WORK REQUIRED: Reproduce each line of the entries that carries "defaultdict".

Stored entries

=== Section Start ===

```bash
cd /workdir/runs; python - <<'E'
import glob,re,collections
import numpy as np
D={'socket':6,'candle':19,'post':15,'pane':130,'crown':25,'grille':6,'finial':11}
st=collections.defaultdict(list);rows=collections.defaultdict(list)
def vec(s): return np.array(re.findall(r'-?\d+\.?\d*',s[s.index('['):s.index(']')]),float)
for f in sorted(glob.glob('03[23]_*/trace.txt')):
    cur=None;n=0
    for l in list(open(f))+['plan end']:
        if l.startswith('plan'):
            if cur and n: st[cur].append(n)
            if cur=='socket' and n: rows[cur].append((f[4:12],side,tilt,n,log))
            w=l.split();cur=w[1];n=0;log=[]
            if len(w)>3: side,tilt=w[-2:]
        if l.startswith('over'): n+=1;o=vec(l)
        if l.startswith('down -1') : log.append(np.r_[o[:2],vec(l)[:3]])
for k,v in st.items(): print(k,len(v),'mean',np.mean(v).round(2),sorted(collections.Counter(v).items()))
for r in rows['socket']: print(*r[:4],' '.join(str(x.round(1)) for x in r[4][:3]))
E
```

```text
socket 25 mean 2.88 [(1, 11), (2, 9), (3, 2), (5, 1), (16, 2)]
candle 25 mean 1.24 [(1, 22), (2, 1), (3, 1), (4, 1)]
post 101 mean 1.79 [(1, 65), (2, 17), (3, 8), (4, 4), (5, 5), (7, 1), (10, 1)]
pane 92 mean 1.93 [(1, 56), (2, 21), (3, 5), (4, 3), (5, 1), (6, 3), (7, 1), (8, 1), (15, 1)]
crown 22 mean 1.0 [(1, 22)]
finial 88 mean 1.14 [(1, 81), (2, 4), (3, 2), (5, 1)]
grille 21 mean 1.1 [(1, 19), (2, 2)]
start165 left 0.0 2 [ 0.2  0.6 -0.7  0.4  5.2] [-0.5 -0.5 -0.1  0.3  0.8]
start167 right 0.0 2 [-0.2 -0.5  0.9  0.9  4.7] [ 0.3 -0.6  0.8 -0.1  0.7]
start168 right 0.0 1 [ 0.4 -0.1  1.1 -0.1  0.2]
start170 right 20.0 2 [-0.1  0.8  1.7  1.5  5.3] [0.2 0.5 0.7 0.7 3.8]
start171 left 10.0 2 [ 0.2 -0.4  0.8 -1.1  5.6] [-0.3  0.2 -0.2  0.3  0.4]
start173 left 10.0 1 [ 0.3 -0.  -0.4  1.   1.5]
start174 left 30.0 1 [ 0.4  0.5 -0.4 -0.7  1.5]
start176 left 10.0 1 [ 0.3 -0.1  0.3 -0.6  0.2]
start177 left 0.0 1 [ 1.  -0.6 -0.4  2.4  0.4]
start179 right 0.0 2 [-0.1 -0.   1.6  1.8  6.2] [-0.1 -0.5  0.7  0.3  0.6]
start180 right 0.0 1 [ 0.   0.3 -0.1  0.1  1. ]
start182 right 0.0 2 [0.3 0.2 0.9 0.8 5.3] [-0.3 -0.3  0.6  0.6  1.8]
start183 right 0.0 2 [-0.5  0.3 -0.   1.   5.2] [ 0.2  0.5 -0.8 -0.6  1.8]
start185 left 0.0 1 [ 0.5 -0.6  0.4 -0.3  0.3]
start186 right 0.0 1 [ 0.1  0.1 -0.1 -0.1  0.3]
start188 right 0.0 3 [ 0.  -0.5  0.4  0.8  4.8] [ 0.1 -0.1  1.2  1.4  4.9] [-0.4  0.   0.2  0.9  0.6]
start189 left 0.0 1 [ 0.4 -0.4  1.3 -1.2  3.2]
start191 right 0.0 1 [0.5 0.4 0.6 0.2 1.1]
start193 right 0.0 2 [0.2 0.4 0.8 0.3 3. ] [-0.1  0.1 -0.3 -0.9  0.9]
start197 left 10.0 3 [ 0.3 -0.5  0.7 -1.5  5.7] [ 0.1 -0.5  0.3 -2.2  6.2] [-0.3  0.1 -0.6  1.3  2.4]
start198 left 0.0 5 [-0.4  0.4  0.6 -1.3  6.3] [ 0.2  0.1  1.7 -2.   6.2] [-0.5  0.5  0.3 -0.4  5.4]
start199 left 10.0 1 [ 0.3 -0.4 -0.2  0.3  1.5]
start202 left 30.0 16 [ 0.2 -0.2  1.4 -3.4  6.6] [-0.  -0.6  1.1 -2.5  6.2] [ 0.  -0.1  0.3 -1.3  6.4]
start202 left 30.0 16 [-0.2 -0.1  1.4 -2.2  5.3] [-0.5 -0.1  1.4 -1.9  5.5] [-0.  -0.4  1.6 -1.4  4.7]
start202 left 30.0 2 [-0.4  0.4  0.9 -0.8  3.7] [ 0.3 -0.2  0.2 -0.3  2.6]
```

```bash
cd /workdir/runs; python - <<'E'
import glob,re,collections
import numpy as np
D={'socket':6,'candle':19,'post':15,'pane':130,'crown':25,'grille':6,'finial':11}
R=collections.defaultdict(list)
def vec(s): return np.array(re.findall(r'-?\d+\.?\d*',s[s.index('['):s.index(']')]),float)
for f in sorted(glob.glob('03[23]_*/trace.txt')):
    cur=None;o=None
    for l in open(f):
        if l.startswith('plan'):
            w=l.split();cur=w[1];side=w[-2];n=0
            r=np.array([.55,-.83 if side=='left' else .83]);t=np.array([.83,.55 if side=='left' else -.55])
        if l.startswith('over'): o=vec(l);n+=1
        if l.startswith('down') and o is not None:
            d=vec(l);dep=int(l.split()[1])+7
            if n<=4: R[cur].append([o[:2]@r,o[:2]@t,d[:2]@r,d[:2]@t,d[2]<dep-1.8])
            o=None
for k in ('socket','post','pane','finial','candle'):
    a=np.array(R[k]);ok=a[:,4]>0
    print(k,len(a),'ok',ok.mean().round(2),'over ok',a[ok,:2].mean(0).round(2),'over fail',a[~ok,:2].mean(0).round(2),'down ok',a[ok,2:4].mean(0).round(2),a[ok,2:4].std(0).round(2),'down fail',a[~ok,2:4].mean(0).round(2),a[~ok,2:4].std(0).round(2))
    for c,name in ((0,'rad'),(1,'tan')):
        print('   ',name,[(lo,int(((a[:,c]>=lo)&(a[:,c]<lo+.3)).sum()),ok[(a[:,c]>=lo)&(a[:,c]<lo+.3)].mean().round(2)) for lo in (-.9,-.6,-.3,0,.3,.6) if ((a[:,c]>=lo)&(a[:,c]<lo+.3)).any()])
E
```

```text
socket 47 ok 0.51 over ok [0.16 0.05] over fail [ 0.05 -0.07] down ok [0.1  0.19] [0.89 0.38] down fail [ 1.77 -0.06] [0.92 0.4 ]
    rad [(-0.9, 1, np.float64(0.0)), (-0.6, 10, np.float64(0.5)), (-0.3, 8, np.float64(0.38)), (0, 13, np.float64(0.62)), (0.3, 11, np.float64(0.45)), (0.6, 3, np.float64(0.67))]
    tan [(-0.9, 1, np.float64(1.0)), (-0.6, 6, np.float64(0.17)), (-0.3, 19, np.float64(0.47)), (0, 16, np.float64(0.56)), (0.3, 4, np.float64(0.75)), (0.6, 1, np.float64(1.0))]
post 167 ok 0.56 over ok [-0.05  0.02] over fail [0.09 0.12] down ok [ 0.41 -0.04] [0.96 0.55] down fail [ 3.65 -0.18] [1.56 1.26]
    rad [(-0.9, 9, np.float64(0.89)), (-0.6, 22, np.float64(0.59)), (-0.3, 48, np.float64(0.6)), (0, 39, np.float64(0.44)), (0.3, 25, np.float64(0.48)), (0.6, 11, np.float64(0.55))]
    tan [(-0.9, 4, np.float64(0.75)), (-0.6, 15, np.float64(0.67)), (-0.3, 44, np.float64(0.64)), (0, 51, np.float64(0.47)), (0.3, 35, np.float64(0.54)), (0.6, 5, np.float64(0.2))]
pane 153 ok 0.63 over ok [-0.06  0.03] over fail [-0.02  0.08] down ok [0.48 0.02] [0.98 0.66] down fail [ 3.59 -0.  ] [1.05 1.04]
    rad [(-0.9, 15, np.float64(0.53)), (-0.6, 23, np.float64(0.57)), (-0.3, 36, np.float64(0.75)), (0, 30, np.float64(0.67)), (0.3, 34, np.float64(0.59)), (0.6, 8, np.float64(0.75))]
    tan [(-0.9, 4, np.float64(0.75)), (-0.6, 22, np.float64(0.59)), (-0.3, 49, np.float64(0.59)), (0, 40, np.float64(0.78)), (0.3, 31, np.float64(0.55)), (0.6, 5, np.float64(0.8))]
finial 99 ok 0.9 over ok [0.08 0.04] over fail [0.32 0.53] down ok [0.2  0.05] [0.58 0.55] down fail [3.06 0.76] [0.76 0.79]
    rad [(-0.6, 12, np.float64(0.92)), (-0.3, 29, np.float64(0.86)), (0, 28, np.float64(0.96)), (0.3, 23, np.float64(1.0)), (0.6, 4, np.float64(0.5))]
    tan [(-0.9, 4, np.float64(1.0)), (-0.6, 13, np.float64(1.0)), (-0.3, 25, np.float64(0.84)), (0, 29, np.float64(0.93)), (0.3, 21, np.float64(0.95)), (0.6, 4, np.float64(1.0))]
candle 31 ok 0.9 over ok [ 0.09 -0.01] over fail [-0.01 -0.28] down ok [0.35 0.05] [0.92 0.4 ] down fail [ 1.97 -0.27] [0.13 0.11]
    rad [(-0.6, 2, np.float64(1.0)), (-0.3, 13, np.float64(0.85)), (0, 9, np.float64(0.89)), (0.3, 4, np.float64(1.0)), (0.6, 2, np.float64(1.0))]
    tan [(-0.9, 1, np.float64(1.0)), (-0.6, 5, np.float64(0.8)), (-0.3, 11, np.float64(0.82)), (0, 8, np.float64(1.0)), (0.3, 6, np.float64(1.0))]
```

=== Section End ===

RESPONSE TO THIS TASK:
st=collections.defaultdict(list);rows=collections.defaultdict(list)
R=collections.defaultdict(list)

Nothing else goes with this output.